Noch heute schaut der Wanderer im alten Mainzer Dom des liederkundigen Meisters Grabmal: eine edle Frauengestalt aus milchweißem Marmor legt einen Kranz nieder auf den Sarg des Sängers, der Frauenlob in unvergessenen Liedern besungen.
Um das Jahr Eintausend hatten die Mainzer einen frommen Kirchenfürsten, das war Bischof Willigis. Der war eines Wagners Sohn und war nur durch eiserne Willenskraft und eigenen Wert zur Würde des Reichsprimas gestiegen. Die biedern Bürger von Mainz liebten und verehrten den würdigen Gottesmann sehr, den stolzen Stiftsherren und steifen Patriziern indes war es höchst unbequem, sich vor dem zu beugen, der in der elenden Hütte eines Wagenbauers jung gewesen. Waren auch etliche darunter, denen der Bischof eines Tages es mit mildem Ernst verwies, daß sie auf ihre Vorfahren gar zu sehr hielten. Das verdroß die hochnasigen Herren und eines Nachts verübten sie einen Schalksstreich an den Gemächern ihres geistlichen Herrn. Malten ihm mit Kreide riesige Räder an alle Thüren.

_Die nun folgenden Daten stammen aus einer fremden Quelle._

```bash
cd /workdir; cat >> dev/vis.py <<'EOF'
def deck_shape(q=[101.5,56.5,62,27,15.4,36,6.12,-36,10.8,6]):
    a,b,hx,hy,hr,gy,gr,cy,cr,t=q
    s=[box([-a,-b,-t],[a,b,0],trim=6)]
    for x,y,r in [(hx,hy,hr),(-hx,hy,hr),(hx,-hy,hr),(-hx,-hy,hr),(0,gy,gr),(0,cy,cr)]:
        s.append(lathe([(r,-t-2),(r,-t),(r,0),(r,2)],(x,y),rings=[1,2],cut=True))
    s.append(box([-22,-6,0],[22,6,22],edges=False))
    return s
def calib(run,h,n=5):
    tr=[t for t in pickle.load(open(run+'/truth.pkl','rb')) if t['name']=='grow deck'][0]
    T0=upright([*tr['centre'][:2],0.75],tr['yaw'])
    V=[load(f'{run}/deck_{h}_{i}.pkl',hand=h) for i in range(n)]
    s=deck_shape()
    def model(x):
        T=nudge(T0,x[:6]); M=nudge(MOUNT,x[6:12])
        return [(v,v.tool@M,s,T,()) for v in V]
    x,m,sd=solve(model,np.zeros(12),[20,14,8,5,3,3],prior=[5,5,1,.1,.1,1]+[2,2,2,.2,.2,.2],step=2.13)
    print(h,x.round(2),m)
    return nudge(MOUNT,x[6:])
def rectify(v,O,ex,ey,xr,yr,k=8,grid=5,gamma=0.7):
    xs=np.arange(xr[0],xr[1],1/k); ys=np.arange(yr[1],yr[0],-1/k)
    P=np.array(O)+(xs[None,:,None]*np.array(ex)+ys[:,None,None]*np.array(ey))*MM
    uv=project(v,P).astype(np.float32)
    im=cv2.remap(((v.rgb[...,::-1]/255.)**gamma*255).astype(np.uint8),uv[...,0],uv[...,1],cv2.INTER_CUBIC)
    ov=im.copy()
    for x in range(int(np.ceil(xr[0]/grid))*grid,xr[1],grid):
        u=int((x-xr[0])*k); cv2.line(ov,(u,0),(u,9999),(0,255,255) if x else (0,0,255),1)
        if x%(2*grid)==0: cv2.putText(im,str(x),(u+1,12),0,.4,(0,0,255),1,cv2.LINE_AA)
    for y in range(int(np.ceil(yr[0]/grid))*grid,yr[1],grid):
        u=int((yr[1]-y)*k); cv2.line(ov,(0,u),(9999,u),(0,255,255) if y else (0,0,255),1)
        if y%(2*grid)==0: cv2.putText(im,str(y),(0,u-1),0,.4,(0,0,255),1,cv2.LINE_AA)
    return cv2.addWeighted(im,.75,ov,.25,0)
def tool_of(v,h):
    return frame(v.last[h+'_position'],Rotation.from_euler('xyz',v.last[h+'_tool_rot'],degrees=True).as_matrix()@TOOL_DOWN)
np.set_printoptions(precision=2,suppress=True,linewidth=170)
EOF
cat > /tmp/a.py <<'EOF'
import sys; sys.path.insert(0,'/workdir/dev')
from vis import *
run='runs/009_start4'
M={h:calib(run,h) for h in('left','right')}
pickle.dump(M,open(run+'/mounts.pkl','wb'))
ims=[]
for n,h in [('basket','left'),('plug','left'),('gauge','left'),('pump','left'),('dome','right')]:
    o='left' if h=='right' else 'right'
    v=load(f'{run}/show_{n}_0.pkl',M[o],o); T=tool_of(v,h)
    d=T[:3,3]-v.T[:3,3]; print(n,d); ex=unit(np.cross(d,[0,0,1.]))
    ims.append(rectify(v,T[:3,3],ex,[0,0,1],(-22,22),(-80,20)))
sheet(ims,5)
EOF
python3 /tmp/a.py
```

Als der Bischof frühmorgens an den Dom zur Messe schritt, erschaute er der Spötter loses Werk. Stumm sah er auf die Räder, doch vergebens harrte ängstlich sein Kaplan, der neben ihm stand, daß sich des geschmähten Kirchenfürsten heftiger Zorn entfesseln werde. In heiteres Lächeln gingen gar des Bischofs Züge über. Dann gebot er, einen Maler zu rufen, und als dieser gekommen, befahl er ihm, alldort, wo die Spötter die Kreideräder gemalt, in flammenroten Feldern weiße Räder zu malen, sichtbar für jedermann, und darunter das Sprüchlein: »Willigis, Willigis! Denk', woher du gekommen bist!«
Aber noch weiter ist er gegangen: ein Pflugrad hat ihm der Wagner fertigen müssen und dieses hat er über seinem Lager anbringen lassen, um seiner Herkunft stets eingedenk zu sein.
Seit jenem Tage sind die Spötter verstummt. Die Mainzer aber haben mit noch größerer Liebe an ihrem Bischof gehangen, der bei aller Würde so schlichten Sinn bewahrte. Die weißen Räder in rotem Felde führen seither alle Bischöfe von Mainz in ihrem Wappen.